I listen to conversation amongst Leica M owners with $20-40K worth of the best glass in the world arguing over whether Wal Mart or Costco is worth going to for their photofinishing because one is a dollar cheaper than the other ... And I can produce even a 4x6 print with a crappy, consumer film scanner and a cheap inkjet printer that will outshine either.

A "perfectly good negative" is just the 'biomass' from which a fine print can be produced. How you choose to produce that print is up to you. There's no such thing as "producing a print directly" from the negative. Whether you prefer to live in a world of noxious, smelly, chemistry and use a second camera to turn it into a print vs working in a hard edged world of silicon dioxide based machines and render it in numbers and ink, you are duplicating the data encapsulated on that bit of plastic/gelatin/silver halide onto paper and putting it through a variety of transformations. How well you achieve that is a measure of your skill.

I chose to invest in learning digital scanning and processing when I still operated a traditional B&W darkroom process. I found I obtained better results, even with the new process in its infancy, and it was much more practical for me than the darkroom, so I stopped doing darkroom work. I have no animosity towards darkroom work.

Godfrey


On May 15, 2005, at 9:35 AM, Shel Belinkoff wrote:

This has nothing to do with a film v digital debate. My comment was in
response to Bob's and pointed out something I find rather odd which deals,
not with digital, but with film. Lighten up, Godfrey ... ;-)) Doesn't it
seem odd to you that someone would take a perfectly good negative and
reduce its quality by running it through a scanner and photo editing
software when a perfectly fine print could be made directly from the
original negative? Or are you so enmeshed in the digital workflow that the
concept of working directly with a negative is little more than a vague
memory?


Sure, there are any number of reasons why someone may want to convert a neg
to a digital file in order to make a print (damaged neg, need for digital
file for professional reasons, making major adjustments that can't or which
would be very difficult to do otherwise), but there are those that just do
such a conversion of perfectly good negs as a matter of course, and for the
life of me I cannot figure out why that may be in some circumstances.


Shel


[Original Message]
From: Godfrey DiGiorgi <[EMAIL PROTECTED]>
To: <pentax-discuss@pdml.net>
Date: 5/15/2005 9:15:42 AM
Subject: Re: Leica digital back no longer vapourware

Is there some reason that you are trying to draw out yet another
idiotic "film versus digital" debate?

Godfrey


On May 15, 2005, at 8:59 AM, Shel Belinkoff wrote:

A couple of days ago a friend and I were talking about the rather
convoluted workflow some of us go through at times.

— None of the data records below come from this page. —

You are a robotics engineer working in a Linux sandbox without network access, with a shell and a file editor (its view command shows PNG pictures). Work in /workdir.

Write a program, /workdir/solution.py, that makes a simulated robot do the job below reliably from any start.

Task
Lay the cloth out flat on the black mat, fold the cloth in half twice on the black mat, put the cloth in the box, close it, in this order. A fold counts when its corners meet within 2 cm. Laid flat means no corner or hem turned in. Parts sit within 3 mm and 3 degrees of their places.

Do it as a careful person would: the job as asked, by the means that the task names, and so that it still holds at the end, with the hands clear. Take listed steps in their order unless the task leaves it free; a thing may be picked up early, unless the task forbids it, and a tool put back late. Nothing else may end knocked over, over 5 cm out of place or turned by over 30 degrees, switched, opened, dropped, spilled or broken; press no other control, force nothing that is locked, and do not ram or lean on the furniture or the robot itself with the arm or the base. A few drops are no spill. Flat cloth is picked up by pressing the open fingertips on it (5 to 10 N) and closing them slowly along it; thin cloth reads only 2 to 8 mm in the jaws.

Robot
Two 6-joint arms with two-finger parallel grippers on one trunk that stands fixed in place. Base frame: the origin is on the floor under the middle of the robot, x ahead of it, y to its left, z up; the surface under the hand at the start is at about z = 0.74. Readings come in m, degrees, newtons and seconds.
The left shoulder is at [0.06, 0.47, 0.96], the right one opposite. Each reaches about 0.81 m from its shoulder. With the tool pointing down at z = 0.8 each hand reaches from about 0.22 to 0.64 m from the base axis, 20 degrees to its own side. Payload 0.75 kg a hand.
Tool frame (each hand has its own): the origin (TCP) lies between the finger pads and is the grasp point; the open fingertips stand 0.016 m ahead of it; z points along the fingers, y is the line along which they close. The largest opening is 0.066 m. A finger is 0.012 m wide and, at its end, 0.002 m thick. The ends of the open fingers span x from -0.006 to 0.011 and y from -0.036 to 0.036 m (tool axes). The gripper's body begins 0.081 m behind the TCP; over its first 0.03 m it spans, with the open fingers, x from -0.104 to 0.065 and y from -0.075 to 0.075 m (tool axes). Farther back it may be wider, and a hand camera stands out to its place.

We buy good
quality
cameras, the highest quality lenses we can afford, test and retest film
looking for that which gives the finest grain and highest resolution
and
detail, and then scan the film using, at best, mediocre scanners
(sometimes
at rather low resolution), run the mess through photo editing software
to
correct and enhance lost color and sharpness, destroying even more of
the
original negative, and then print the mess on an inkjet printer
(sometimes
purchased with low price paramount to highest quality) or send it to a
lab
somewhere that'll make a print cheaply - sometimes even via FTP or
email -
where the techs have no idea what the final result is supposed to look
like, and, bada-bing, we have the modern photograph. What's wrong with
this picture? <LOL>



Shel


[Original Message]
From: Bob Blakely

Ain't film wonderful! the grain is entirely random! No anti-aliasing
filter
required! FYI, anti-aliasing filters are not like the ubiquitous UV
filter.
By their nature, they must add minor, shall we say, distortions to
perform
their function.

Regards,
Bob...
------------------------------------------------
"A picture is worth a thousand  words,
but it uses up three thousand times the  memory."

From: "Rob Studdert" <[EMAIL PROTECTED]>

On 14 May 2005 at 8:21, Bob W wrote:

AA filter? Does that prevent Leica photographers taking photos like
Ansel
Adams?

If not, what actually is an AA filter?